Mysterious in many ways, the split LP from Earthen Sea and Insect factory is housed in a beautiful cover that has only the names of the artists on the spine and label. There is no clue offered as to who created, produced, or released the music contained on the disc. This sense of mystery is continued once you place the needle down, each artist contributing one long experimental drone piece, each artist seemingly choosing a different sonic frequency to work in.

   Operating in the lower end, Earthen Sea, or Jacob Long (Black Eyes Mi Ami) as he is also known, goes for the meditative approach, a slowly moving cloud of sound that is warm and enveloping, flowing out of the speakers like a soft stream in a Zen garden, an air of tranquillity to be found as you let go of the tensions of the day. As the track progresses a deep bass pulse is added in the background as if coming from deep underground until finally the piece drifts into silence leaving memories of a richly rewarding listening experience.

Taking charge of the higher frequencies, Terrastock veterans Insect Factory offer a much harsher piece, metallic scrapes and vibrations fighting with a continuous high tone that flutters and oscillates above, the music contrasting beautifully with what has gone before. As the track moves on things become fraught with tension an electric guitar adding density to the sound, the track ending in a fade of feedback.
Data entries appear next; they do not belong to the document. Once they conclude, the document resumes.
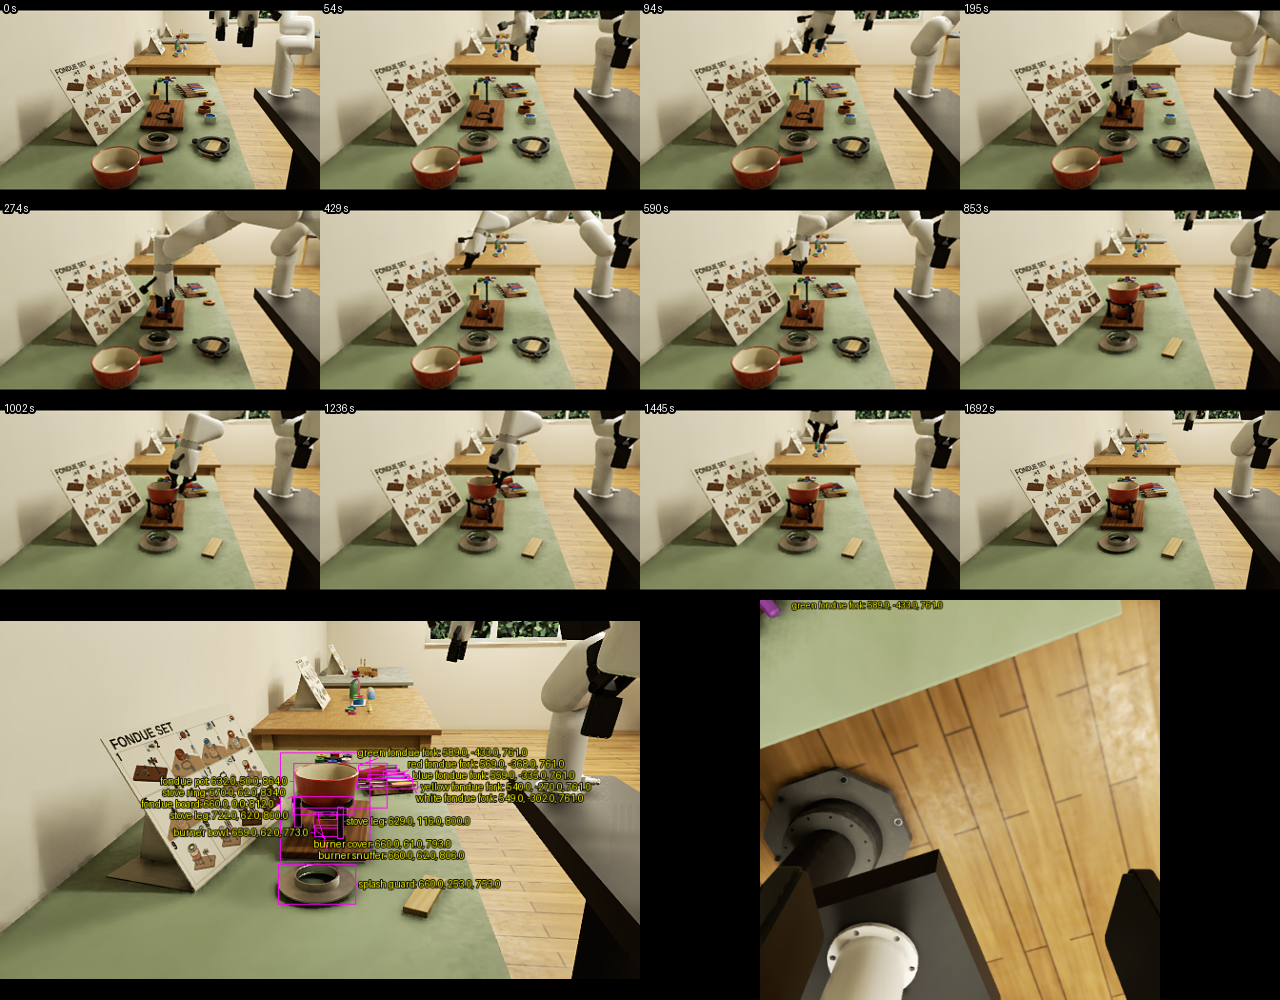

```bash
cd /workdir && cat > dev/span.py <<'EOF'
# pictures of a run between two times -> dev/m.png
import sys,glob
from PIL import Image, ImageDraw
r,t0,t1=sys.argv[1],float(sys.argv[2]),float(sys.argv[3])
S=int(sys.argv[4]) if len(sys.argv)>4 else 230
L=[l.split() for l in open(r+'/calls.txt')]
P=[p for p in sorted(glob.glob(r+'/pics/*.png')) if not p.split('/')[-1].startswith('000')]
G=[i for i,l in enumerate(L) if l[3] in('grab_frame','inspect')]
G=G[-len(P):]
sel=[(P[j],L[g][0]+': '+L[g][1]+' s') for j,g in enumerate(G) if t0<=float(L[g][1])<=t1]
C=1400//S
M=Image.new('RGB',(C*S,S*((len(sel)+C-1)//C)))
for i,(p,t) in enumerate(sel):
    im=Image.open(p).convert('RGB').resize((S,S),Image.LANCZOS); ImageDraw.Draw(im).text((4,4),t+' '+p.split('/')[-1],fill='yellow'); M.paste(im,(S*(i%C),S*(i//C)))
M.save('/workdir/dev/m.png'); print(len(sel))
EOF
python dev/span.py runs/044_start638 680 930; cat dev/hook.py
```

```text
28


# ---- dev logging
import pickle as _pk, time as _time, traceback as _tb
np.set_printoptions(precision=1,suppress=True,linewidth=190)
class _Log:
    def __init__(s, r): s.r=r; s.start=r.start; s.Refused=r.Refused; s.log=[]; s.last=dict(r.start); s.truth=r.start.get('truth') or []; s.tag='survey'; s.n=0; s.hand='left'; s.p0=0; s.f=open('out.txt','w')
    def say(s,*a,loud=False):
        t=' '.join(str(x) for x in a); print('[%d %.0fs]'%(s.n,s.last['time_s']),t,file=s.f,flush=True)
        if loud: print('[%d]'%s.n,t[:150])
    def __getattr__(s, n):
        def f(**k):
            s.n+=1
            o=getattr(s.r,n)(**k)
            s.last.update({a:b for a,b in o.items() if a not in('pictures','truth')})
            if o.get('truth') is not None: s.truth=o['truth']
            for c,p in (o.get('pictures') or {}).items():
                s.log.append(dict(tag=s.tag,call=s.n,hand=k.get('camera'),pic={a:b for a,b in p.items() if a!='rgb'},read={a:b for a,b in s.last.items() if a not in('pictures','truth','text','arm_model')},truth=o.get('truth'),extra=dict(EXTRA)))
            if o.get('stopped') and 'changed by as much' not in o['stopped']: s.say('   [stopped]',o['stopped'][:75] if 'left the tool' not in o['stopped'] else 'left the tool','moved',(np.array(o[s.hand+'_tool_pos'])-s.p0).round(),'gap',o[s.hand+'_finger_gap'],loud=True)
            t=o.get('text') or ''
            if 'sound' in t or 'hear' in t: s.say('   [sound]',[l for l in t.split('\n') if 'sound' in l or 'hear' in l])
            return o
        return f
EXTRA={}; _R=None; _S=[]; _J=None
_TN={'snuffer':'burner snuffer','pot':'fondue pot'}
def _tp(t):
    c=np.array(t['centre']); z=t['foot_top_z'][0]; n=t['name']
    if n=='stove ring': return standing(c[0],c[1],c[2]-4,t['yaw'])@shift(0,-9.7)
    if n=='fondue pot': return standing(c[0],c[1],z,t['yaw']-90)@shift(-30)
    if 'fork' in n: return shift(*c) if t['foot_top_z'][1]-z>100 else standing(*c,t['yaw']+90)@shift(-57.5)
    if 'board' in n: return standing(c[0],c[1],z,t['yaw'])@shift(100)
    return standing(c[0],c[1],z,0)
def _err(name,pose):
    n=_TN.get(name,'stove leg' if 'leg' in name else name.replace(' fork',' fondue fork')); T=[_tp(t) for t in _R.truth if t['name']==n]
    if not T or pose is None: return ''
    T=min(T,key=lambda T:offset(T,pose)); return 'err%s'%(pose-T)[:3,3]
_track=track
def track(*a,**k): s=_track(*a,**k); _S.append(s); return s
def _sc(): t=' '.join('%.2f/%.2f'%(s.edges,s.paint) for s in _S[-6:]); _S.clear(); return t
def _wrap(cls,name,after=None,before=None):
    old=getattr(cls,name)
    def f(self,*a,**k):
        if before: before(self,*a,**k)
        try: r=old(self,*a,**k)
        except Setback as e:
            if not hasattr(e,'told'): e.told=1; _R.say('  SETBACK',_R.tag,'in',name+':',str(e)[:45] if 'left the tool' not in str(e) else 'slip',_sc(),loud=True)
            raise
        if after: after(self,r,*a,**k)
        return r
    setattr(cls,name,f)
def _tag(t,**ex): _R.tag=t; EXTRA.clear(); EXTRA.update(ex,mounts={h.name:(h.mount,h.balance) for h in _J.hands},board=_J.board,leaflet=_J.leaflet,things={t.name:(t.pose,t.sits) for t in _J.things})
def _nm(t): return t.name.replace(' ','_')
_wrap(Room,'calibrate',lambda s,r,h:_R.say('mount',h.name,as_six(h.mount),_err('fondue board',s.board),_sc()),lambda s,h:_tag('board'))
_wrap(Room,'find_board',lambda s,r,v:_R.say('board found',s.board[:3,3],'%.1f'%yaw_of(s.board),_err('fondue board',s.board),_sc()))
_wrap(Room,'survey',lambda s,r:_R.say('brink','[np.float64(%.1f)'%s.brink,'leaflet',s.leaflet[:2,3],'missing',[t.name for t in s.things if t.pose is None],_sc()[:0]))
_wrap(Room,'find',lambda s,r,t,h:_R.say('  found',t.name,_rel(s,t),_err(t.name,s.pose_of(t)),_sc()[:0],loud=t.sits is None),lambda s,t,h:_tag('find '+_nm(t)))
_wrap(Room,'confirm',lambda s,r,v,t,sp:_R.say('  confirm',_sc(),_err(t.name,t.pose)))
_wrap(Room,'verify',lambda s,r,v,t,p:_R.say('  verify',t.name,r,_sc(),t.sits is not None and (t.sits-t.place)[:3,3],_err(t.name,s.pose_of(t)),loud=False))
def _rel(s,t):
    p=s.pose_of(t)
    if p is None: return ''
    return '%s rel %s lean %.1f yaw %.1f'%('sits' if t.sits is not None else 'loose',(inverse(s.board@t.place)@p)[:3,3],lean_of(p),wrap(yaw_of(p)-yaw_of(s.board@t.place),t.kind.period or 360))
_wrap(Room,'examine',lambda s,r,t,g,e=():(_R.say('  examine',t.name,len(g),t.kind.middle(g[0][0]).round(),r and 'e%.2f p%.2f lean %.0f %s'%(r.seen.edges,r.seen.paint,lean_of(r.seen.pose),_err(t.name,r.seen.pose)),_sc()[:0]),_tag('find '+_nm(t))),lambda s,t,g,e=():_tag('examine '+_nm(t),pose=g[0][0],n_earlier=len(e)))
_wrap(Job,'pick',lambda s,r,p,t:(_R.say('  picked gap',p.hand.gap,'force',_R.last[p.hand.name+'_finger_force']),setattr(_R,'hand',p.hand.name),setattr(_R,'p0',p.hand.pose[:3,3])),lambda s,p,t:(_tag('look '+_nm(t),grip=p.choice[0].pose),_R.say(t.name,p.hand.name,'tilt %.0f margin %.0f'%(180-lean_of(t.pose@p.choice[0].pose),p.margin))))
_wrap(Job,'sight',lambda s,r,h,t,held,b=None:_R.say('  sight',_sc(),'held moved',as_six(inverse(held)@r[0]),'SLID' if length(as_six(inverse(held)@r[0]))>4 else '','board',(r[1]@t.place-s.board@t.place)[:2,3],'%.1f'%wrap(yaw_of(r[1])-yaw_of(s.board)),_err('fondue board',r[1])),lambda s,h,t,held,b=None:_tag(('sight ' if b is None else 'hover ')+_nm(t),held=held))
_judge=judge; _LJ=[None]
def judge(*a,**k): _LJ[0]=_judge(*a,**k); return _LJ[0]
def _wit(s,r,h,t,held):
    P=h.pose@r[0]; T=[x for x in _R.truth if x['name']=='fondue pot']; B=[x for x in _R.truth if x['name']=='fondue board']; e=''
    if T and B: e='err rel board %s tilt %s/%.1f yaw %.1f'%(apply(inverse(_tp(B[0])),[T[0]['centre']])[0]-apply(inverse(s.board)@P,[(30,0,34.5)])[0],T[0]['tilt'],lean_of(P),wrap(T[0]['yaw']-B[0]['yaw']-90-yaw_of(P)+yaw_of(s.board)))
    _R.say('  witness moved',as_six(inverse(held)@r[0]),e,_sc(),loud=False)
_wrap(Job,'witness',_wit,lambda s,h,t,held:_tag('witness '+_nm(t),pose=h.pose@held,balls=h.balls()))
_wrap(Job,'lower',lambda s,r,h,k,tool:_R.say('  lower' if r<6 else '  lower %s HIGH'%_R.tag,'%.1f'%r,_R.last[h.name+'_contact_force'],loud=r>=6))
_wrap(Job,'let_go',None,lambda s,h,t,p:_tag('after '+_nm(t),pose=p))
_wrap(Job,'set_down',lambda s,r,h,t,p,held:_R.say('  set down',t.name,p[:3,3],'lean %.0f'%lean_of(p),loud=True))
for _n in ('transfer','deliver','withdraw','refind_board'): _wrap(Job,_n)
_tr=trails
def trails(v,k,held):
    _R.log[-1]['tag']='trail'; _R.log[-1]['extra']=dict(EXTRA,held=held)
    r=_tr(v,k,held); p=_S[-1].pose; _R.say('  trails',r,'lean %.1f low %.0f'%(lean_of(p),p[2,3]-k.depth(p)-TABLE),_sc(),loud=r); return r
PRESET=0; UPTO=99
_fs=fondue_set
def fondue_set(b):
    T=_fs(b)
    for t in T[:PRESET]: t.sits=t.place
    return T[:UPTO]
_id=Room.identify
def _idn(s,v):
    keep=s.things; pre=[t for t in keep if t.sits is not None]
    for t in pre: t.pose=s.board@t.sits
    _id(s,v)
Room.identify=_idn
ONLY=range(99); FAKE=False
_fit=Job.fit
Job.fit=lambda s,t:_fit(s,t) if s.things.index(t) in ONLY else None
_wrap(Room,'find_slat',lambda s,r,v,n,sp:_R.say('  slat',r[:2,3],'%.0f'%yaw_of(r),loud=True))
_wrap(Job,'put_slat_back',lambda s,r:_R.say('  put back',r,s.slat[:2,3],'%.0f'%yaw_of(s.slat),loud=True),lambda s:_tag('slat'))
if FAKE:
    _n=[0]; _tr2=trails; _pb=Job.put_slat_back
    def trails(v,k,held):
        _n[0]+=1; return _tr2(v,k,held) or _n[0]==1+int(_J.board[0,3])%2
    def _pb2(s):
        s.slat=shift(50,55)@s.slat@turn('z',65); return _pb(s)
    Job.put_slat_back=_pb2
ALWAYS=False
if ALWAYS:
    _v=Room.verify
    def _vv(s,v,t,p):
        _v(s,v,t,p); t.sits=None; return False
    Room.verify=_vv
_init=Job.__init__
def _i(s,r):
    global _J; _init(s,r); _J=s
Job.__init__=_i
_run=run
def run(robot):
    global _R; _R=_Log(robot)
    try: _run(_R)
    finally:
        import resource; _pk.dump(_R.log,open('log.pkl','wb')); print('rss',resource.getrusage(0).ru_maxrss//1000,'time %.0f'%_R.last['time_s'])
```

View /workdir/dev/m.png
After this sonic assault we are offered some beautiful guitar playing from Jeff Barsky, the invasion of melody and gentleness adding even more contrast to a fine LP that showcases music as art rather than product.

     Split into four tracks, the full length LP from Jeff Barsky allows the artist space and time to showcase a wide range of sounds, tones and textures. Opening with the relatively short “Globes”, we are treated to a relaxed and sultry drone interspersed with public address announcements (Possibly), the piece flowing elegantly across the room before the longer “Radio Forecast” takes charge, constantly changing and evolving as it moves through time, yet doing so at a slow stately pace. As the track moves on percussive elements enter the fray adding texture to the proceedings, the music becoming darker and tense, an unsettling deep drone rumbling underneath the sound of darkness falling. Further in the sounds become distorted and more fractured, this buzzing from the insect factory then slowly fading to reveal a chimes and fragility, the music suddenly becoming soft and gentle once again.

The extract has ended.